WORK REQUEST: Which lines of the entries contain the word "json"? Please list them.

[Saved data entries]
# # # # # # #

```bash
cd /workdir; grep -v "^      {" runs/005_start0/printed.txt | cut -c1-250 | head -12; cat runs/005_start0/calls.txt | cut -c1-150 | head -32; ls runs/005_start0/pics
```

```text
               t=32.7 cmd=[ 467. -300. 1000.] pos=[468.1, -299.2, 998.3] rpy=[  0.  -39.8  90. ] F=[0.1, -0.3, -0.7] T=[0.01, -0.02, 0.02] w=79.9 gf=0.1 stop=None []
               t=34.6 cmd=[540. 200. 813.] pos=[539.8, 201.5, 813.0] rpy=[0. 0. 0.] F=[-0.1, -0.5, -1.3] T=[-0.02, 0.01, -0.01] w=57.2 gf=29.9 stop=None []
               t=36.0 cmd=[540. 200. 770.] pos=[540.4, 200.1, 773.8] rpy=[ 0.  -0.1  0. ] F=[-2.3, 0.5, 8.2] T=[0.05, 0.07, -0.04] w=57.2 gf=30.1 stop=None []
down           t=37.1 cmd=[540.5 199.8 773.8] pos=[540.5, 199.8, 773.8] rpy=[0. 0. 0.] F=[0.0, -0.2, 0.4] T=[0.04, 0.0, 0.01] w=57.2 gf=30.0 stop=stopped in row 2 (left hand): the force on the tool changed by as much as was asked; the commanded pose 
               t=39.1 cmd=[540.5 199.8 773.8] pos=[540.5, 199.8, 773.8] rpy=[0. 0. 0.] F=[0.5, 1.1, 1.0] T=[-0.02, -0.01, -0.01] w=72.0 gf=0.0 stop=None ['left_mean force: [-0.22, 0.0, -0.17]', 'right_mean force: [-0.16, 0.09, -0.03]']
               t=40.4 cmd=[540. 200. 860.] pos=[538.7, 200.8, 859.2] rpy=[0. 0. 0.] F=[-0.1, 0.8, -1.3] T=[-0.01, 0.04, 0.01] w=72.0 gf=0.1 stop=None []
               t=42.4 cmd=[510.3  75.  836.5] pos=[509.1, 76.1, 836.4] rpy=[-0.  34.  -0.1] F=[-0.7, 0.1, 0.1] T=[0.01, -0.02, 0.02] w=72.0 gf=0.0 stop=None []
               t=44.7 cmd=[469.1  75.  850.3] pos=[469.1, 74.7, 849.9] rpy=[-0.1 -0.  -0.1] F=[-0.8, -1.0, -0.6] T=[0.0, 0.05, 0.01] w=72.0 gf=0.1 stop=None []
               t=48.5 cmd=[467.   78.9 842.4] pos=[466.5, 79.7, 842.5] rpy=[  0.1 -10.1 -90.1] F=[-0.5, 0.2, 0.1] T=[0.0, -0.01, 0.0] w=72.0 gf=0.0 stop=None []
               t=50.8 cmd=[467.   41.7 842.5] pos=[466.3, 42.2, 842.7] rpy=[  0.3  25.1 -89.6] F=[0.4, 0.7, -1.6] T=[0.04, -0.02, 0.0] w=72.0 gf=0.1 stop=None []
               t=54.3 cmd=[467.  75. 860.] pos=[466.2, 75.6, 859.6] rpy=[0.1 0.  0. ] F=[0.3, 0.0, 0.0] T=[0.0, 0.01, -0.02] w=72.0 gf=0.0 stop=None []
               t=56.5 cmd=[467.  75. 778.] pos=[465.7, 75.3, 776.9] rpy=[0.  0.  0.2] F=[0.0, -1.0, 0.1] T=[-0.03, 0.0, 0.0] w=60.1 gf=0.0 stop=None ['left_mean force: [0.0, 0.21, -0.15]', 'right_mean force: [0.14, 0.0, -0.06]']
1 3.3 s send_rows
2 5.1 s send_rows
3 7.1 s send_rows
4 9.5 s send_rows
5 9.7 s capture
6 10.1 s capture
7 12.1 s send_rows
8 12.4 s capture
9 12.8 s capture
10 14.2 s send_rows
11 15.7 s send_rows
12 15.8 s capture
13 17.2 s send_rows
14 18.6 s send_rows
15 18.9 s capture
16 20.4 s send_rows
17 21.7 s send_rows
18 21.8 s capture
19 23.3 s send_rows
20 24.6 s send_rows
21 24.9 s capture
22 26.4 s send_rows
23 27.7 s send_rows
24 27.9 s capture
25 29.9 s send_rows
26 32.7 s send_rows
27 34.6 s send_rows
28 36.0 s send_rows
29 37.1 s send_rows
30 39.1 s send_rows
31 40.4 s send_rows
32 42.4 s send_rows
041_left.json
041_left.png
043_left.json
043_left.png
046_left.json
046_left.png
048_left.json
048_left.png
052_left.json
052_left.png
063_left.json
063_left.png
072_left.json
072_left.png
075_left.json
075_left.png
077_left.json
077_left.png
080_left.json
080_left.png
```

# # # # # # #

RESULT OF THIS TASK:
041_left.json
043_left.json
046_left.json
048_left.json
052_left.json
063_left.json
072_left.json
075_left.json
077_left.json
080_left.json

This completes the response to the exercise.